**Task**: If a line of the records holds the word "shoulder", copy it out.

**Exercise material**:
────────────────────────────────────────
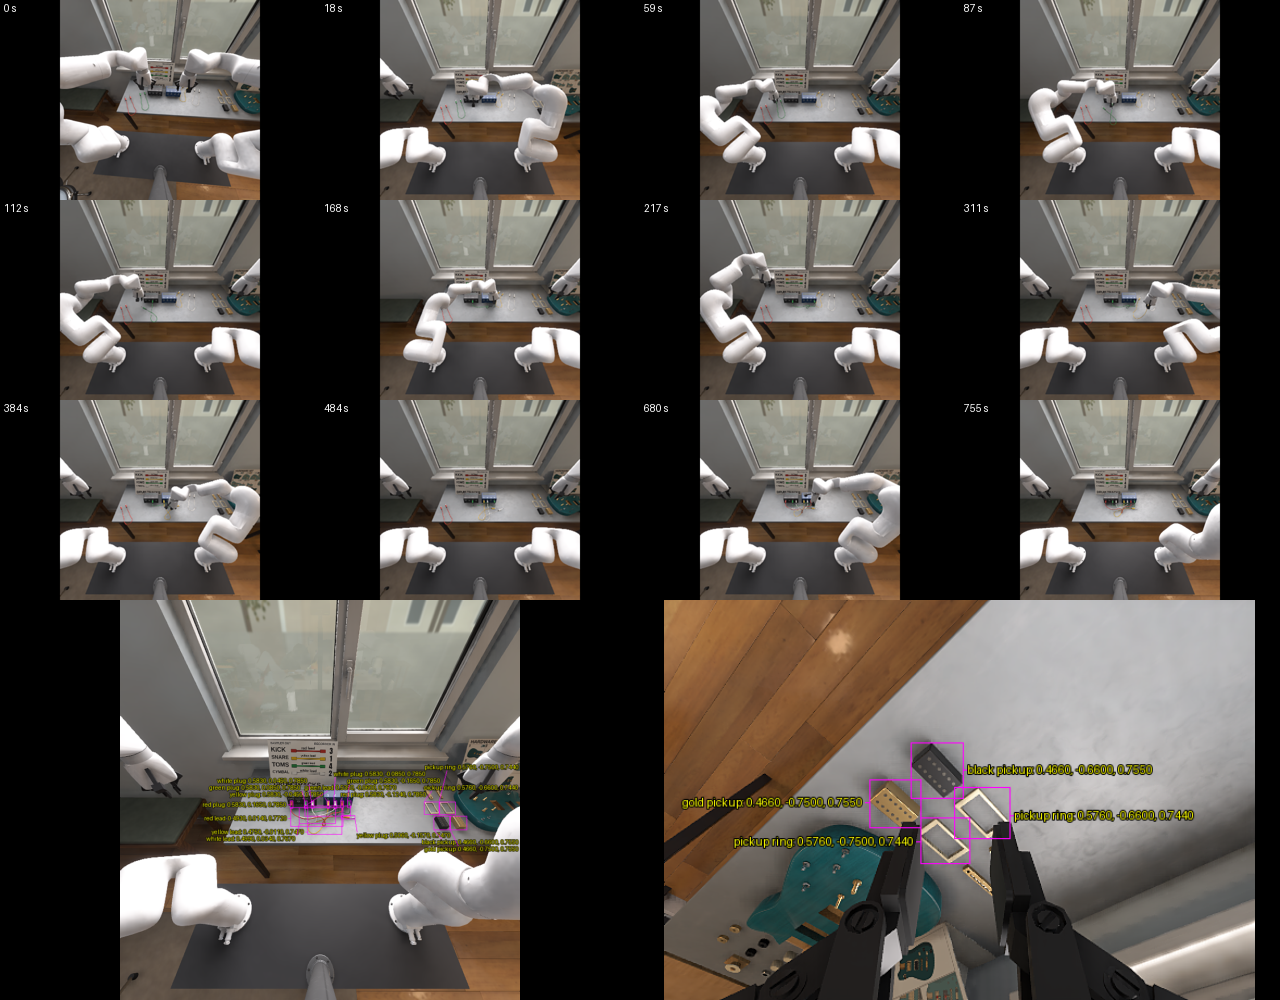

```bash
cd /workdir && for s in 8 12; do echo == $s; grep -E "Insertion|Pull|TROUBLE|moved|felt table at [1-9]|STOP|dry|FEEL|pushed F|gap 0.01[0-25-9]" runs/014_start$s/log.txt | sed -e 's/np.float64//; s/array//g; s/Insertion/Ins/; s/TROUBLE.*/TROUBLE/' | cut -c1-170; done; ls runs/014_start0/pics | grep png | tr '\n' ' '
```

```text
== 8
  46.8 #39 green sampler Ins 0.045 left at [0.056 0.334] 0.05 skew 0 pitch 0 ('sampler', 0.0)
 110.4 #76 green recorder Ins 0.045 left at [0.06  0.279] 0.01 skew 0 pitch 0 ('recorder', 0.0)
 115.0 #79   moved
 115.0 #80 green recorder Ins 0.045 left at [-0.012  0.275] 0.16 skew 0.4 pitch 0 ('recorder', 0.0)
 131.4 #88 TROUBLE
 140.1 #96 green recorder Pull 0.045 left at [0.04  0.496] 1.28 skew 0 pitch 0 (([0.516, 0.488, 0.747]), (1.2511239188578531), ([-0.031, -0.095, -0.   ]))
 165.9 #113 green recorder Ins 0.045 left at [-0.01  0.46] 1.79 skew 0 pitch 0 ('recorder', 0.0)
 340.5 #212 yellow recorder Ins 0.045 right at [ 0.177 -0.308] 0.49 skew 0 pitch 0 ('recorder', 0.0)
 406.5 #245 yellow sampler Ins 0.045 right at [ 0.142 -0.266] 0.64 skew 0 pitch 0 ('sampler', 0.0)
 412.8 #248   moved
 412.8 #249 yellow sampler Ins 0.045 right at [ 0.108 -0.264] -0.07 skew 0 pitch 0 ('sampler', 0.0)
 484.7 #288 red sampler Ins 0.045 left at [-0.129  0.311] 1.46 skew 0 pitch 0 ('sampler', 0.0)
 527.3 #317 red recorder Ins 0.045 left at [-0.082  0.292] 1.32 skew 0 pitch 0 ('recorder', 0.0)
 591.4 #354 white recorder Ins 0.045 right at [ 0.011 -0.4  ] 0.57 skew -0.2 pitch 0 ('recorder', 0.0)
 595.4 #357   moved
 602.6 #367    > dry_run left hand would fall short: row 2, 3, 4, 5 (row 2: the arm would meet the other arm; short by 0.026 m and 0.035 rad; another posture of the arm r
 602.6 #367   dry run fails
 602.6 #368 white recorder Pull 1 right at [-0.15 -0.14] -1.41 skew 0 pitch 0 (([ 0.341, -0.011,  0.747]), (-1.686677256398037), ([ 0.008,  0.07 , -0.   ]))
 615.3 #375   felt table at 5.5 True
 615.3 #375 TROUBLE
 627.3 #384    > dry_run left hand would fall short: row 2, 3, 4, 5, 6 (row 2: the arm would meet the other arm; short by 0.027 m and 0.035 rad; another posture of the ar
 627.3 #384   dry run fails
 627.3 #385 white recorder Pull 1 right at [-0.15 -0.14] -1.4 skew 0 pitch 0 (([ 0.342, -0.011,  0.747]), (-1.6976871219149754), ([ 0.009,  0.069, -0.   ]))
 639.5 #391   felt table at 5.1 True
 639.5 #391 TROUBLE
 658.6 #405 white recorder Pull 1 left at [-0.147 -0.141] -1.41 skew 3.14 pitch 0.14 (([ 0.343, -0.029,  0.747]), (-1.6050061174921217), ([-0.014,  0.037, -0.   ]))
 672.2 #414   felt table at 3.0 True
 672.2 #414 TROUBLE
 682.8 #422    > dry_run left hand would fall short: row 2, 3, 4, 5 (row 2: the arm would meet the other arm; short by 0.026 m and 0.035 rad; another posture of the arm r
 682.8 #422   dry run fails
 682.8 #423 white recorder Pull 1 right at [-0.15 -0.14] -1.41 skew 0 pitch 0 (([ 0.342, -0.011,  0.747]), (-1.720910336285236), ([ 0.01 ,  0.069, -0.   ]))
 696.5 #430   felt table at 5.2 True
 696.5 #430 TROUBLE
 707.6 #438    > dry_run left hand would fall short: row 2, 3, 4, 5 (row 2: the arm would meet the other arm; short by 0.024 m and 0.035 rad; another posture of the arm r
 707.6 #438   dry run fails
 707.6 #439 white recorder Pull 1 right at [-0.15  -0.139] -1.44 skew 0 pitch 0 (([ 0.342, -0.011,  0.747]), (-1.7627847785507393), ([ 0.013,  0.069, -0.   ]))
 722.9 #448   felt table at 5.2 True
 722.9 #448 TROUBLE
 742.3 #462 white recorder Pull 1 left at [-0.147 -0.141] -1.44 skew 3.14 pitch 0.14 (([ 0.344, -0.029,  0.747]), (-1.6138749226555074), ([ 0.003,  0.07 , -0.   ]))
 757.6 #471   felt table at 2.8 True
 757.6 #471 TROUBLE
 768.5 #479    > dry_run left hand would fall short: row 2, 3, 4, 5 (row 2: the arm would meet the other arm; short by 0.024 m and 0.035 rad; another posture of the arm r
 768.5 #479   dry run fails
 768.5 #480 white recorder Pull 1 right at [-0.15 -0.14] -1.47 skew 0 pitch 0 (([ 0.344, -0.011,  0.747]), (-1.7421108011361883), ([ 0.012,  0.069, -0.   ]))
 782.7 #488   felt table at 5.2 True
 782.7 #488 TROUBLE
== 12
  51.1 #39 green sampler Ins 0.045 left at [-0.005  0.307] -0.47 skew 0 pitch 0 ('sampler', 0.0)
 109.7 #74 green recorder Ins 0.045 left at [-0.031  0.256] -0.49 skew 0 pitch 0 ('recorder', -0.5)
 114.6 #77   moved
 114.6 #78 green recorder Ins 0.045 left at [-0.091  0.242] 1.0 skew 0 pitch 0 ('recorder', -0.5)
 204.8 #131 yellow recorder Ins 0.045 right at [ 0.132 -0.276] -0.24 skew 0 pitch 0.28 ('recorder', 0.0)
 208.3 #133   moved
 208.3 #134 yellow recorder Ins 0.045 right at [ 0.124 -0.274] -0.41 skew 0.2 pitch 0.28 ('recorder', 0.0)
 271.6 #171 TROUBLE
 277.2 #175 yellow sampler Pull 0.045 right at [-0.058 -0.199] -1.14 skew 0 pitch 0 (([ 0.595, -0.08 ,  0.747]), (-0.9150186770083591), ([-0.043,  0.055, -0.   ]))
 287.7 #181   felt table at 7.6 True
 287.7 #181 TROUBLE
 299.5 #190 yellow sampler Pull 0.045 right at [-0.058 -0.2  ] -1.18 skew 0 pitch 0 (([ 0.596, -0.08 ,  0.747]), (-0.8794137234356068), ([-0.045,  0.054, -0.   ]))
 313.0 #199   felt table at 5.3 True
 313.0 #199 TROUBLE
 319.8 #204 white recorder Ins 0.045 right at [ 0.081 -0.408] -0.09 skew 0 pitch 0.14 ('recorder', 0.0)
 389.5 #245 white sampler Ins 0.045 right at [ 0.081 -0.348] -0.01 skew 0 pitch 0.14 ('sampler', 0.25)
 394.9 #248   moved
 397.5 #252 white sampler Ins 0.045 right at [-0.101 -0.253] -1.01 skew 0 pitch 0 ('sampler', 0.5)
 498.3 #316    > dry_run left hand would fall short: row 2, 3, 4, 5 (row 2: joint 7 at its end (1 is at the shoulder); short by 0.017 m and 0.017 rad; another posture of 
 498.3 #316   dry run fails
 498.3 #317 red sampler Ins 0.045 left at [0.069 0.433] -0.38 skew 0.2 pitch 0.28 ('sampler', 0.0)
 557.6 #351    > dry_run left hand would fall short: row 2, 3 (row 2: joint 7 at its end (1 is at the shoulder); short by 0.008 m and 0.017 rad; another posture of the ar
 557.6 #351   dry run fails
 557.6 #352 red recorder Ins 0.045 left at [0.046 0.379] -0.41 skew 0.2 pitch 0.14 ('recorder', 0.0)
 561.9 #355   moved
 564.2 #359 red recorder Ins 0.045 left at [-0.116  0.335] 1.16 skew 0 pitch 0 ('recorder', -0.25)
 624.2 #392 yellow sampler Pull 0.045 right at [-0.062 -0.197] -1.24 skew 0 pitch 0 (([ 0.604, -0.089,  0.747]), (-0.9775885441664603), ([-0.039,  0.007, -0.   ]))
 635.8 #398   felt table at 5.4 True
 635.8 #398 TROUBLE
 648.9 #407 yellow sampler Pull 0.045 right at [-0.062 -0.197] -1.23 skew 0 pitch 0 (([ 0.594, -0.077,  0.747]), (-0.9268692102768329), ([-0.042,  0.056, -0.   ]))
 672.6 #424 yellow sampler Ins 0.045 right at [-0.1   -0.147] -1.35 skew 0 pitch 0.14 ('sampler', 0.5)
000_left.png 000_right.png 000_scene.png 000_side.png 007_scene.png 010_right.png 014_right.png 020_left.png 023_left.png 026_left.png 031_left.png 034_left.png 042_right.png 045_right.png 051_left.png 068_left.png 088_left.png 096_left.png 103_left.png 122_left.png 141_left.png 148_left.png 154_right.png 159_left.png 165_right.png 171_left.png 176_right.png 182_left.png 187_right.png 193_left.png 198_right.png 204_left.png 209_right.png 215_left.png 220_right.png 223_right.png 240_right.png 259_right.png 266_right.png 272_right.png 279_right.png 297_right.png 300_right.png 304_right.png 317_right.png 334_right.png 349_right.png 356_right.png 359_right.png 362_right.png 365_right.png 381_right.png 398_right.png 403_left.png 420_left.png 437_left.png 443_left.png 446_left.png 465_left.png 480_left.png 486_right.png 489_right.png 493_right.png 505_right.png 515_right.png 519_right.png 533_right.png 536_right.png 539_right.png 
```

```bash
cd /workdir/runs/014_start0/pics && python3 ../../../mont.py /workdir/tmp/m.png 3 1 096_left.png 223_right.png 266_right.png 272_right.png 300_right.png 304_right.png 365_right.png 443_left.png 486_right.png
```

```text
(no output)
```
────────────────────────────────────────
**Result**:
 498.3 #316    > dry_run left hand would fall short: row 2, 3, 4, 5 (row 2: joint 7 at its end (1 is at the shoulder); short by 0.017 m and 0.017 rad; another posture of 
 557.6 #351    > dry_run left hand would fall short: row 2, 3 (row 2: joint 7 at its end (1 is at the shoulder); short by 0.008 m and 0.017 rad; another posture of the ar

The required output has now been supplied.